Date      November 17, 1998           By  /s/ Stephen R. Tartamella
    ----------------------------------    --------------------------------------
                                          Stephen R. Tartamella, Chief Financial
                                          Officer

INSTRUCTION:  The form may be signed by an executive officer of the registrant 
or by any other duly authorized representative.  The name and title of the 
person signing the form shall be typed or printed beneath the signature.  If the
statement is signed on behalf of the registrant by an authorized representative 
(other than an executive officer), evidence of the representative's authority to
sign on behalf of the registrant shall be filed with the form.

<PAGE>

                             GENERAL INSTRUCTIONS

           1.   This form is required by Rule 12b-25 of the General Rules and
     Regulations under the Securities Exchange Act of 1934.
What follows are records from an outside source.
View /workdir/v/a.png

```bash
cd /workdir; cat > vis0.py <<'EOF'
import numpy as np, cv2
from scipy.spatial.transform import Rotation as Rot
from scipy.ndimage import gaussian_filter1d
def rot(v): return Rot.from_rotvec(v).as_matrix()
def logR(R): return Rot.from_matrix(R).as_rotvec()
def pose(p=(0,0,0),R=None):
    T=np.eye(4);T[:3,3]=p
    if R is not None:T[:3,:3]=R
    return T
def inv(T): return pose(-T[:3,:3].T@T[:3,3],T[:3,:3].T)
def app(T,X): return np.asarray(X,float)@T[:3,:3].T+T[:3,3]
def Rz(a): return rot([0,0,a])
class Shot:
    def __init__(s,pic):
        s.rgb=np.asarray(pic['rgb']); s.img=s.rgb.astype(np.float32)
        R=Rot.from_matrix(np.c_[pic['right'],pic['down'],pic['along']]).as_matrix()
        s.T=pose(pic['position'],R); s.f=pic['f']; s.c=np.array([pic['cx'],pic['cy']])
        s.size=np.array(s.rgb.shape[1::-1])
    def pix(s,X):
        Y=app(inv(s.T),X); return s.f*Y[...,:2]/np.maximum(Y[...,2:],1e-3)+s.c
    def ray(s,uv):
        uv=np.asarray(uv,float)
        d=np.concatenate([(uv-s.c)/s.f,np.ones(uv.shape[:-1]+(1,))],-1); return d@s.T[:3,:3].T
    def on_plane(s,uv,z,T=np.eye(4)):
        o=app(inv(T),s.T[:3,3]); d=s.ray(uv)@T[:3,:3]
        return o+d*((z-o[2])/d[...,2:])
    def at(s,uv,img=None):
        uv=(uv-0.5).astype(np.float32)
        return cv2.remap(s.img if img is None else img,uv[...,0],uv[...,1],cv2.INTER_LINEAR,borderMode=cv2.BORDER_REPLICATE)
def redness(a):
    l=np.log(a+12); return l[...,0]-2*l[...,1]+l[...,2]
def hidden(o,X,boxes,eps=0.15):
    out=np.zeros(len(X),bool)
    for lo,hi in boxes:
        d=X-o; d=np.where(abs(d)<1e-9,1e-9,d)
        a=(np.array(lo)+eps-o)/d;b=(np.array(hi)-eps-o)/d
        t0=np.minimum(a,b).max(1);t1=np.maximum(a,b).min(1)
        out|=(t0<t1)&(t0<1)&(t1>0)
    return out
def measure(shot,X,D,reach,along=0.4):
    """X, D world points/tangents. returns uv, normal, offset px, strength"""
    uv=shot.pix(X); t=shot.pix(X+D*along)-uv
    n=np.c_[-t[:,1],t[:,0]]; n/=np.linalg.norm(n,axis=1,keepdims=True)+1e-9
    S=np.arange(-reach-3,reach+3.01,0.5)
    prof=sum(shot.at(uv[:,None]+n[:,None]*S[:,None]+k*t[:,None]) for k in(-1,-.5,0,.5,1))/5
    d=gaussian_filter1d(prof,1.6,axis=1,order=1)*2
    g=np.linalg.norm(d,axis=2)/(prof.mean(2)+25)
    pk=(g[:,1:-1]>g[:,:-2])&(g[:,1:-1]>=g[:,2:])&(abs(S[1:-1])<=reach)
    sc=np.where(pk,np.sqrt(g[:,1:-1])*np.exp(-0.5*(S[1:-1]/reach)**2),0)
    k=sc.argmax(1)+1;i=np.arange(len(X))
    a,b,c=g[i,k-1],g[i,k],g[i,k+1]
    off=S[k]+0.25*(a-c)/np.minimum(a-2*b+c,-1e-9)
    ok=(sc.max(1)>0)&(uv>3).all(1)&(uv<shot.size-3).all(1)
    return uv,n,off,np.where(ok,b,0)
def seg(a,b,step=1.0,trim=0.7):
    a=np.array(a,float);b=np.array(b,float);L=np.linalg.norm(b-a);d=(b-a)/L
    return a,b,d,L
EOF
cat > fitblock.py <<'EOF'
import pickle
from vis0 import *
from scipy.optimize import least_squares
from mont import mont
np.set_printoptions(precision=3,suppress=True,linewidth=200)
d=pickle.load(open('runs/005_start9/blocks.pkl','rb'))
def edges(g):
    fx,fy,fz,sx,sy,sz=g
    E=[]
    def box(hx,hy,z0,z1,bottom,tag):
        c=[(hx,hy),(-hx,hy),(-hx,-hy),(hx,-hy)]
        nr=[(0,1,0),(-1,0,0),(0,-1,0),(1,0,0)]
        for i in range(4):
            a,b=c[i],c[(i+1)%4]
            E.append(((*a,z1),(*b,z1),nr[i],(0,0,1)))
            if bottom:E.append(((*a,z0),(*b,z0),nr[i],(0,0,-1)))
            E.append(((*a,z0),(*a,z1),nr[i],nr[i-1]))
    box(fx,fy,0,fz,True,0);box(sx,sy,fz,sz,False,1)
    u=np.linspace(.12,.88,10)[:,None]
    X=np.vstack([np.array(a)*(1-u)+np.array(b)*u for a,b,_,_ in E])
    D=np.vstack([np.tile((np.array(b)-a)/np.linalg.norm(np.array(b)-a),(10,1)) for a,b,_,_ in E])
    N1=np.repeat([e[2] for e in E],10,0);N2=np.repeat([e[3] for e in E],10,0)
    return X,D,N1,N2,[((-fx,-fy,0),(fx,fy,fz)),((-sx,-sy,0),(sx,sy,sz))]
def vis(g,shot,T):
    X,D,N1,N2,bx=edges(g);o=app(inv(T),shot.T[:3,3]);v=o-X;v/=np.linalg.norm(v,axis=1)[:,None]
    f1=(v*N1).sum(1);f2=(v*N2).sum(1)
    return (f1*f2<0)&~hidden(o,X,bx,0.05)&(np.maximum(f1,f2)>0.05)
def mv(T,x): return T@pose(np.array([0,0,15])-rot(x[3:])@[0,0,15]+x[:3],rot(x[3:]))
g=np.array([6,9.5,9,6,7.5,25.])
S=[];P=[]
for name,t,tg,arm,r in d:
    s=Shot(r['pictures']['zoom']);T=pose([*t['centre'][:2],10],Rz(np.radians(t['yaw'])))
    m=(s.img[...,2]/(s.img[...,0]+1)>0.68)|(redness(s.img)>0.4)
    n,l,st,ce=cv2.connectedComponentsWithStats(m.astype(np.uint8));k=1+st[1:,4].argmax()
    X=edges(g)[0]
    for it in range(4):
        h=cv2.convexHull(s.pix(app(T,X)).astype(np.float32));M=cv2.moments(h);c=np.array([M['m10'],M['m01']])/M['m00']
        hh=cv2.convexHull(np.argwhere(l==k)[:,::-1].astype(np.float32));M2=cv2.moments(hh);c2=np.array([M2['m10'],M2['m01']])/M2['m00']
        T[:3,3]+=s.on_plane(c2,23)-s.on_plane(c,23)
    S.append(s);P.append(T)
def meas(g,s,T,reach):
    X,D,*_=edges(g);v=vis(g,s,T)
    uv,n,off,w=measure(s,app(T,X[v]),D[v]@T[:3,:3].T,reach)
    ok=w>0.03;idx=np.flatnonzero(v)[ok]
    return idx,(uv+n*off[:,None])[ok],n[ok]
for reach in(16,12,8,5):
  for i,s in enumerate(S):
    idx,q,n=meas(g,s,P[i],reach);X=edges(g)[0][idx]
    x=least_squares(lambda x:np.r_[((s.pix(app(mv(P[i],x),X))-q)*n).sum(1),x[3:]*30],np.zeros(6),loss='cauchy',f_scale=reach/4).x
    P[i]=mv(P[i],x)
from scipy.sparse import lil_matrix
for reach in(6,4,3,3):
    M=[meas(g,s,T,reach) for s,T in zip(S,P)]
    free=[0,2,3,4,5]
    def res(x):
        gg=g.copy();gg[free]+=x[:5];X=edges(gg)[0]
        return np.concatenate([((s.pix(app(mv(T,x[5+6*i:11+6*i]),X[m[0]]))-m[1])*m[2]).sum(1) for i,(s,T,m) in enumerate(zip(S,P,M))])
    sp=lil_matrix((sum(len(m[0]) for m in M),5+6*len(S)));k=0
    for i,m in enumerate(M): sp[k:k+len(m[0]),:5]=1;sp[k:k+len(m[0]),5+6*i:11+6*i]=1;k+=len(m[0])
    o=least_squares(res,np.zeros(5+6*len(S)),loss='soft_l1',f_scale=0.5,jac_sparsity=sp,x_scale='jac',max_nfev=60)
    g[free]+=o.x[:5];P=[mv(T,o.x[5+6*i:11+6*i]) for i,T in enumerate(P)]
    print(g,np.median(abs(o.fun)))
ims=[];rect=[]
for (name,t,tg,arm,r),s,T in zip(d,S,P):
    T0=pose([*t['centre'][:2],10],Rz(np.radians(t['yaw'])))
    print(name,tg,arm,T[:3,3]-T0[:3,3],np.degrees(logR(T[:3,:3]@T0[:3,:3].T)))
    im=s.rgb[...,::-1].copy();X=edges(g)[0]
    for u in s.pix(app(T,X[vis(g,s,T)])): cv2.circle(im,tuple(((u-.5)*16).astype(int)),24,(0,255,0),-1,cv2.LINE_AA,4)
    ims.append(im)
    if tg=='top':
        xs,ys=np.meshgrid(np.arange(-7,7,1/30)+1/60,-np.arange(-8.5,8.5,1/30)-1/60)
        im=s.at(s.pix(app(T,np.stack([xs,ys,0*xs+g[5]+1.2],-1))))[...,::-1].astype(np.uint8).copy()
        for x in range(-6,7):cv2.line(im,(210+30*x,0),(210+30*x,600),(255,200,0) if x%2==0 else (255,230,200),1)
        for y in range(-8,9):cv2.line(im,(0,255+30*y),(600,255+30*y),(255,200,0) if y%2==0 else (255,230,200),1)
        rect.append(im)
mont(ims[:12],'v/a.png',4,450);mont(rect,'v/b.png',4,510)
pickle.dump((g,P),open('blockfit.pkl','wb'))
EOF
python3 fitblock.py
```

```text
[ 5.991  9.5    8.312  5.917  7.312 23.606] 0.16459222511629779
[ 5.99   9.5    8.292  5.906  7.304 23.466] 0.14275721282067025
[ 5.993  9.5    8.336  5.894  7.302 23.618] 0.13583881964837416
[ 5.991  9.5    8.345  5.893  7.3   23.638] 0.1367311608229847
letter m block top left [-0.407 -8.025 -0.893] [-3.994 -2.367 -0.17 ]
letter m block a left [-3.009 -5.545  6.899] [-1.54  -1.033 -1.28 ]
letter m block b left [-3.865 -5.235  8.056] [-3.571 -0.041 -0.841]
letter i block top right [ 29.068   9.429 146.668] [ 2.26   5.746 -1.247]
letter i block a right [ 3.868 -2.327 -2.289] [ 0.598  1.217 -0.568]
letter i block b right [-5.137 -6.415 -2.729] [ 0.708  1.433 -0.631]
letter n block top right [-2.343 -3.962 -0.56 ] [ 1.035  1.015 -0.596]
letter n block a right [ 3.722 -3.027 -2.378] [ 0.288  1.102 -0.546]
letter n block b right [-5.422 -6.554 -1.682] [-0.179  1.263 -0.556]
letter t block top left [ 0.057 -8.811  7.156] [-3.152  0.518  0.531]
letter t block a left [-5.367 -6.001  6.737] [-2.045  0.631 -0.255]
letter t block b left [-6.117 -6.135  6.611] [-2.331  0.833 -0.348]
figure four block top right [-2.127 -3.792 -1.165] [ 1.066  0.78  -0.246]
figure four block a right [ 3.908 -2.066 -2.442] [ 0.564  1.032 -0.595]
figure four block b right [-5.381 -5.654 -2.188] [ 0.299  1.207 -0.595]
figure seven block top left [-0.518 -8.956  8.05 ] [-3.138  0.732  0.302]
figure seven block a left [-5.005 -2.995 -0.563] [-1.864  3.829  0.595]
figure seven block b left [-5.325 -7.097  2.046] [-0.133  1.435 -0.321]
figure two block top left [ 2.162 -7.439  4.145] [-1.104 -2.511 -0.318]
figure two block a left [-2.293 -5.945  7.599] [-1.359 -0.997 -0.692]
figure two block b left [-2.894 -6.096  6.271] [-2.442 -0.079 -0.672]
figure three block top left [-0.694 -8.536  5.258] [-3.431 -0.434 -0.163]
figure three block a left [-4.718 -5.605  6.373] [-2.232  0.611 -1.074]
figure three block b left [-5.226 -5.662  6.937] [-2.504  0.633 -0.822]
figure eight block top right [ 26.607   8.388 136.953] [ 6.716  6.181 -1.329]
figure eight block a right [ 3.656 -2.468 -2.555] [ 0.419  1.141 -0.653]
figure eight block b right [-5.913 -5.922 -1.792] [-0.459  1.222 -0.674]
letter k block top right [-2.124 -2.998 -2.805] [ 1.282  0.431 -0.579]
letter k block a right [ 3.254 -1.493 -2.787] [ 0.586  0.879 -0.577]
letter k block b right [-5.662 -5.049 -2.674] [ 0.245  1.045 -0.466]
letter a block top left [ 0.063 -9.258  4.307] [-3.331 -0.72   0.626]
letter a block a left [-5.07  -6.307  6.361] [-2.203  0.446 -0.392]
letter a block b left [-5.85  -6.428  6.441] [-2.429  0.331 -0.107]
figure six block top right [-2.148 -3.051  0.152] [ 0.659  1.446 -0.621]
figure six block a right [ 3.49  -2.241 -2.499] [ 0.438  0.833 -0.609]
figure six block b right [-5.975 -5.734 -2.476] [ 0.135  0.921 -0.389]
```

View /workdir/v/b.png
           2.   One signed original and four conformed copies of this form and
     amendments thereto must be completed and filed with the Securities and
     Exchange Commission, Washington, D.C. 20549, in accordance with Rule 0-3 of
     the General Rules and Regulations under the Act. The information contained
     in or filed with the form will be made a matter of the public record in the
     Commission files.

           3.   A manually signed copy of the form and amendments thereto shall
     be filed with each national securities exchange on which any class of
     securities of the registrant is registered.

           4.   Amendments to the notifications must also be filed on Form 12b-
     25 but need not restate information that has been correctly furnished. The
     form shall be clearly identified as an amended notification.
<PAGE>
 
                                                                       EXHIBIT A
                                                                       ---------


     As a result of the Company's decision to defer deliveries of its Millennium
laser-based HydroKinetic system to its German distributor until completion of 
the partial redesign of the system's handpiece and, due to the delay of the 
Company receiving Food and Drug Administration clearance in October, 1998 to 
market the Millennium domestically, for certain dental hard-tissue applications,
sales for the three months ended September 30, 1998 are expected to be 
significantly lower than those reported for the comparable period in 1997.

     The Company expects the net loss for the three months ended September 30, 
1998 to increase significantly over that reported for the comparable period in 
1997 due to reduced sales coupled with a one-time non-cash charge of 
approximately $5,000,000 in connection with the acquisition of in-process 
research and development efforts acquired from Laser Skin Toner, Inc., a 
Missouri corporation, on July 2, 1998.